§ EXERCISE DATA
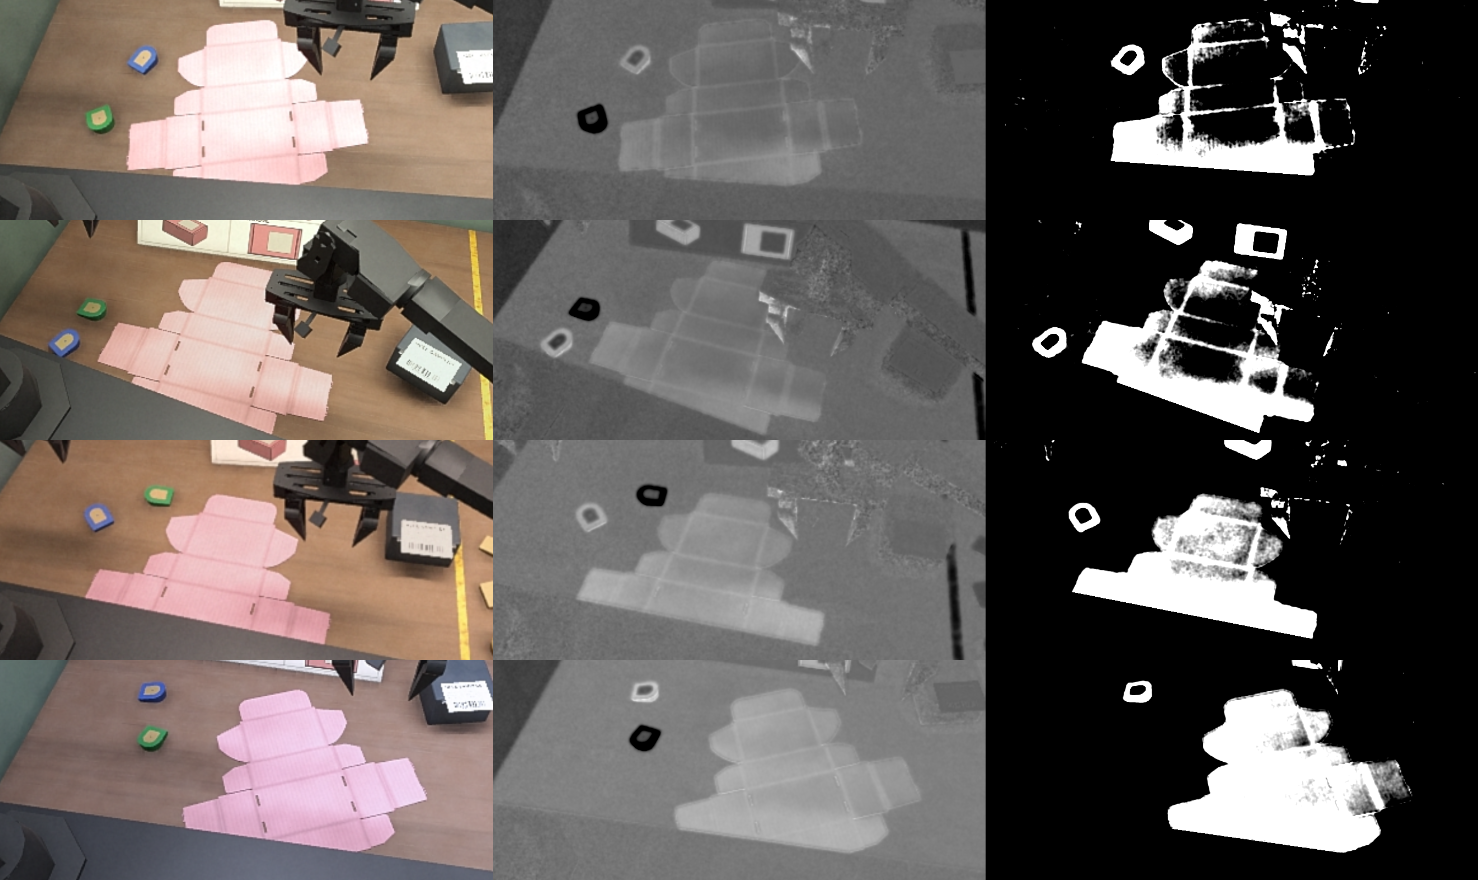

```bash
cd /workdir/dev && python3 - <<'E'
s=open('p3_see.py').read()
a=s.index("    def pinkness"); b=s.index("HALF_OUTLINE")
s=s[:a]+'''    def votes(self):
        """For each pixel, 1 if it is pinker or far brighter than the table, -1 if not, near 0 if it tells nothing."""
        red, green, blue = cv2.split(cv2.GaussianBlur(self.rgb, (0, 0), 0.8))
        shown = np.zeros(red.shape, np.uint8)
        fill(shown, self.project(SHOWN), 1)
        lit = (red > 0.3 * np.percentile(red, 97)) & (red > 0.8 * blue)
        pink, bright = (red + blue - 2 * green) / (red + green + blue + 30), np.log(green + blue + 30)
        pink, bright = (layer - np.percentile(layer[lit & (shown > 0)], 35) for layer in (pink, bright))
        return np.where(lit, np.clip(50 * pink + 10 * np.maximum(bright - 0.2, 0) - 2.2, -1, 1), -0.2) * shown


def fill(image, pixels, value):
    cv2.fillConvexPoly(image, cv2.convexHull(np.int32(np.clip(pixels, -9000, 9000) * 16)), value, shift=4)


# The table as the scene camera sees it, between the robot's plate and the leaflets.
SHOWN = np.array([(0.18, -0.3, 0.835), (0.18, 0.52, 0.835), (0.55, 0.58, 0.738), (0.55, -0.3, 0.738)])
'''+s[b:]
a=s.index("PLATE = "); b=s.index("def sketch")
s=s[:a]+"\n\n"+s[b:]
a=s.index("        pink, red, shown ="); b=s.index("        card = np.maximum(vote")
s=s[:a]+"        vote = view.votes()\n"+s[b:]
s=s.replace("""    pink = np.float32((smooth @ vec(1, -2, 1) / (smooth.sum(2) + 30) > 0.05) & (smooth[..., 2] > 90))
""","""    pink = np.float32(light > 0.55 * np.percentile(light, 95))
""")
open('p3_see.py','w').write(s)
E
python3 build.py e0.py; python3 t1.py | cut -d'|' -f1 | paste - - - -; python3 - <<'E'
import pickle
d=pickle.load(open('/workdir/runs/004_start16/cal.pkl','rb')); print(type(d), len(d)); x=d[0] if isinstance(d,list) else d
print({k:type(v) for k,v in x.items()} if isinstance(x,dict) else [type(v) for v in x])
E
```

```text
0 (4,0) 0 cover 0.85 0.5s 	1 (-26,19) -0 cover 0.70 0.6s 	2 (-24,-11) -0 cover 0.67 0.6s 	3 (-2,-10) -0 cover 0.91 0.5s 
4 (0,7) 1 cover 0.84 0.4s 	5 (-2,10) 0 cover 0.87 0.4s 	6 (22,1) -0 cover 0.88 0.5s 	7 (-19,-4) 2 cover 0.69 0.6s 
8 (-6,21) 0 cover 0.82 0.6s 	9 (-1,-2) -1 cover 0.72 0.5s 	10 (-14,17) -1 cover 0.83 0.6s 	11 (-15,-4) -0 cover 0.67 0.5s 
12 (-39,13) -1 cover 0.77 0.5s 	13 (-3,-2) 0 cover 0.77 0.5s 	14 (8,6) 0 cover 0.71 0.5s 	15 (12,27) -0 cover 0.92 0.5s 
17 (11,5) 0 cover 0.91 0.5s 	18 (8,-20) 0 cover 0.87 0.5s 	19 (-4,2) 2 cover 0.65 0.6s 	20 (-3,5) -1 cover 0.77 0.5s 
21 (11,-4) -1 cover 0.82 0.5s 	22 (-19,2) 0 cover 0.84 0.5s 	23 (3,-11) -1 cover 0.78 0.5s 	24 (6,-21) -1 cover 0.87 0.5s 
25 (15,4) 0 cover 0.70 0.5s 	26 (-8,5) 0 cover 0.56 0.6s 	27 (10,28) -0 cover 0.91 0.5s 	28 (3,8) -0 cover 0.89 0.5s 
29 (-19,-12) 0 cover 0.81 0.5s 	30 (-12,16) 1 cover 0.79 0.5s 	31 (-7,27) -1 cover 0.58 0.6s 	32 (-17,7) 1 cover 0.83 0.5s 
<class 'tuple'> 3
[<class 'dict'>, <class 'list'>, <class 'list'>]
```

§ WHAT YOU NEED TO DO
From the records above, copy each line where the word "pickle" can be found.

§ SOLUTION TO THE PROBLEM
import pickle
d=pickle.load(open('/workdir/runs/004_start16/cal.pkl','rb')); print(type(d), len(d)); x=d[0] if isinstance(d,list) else d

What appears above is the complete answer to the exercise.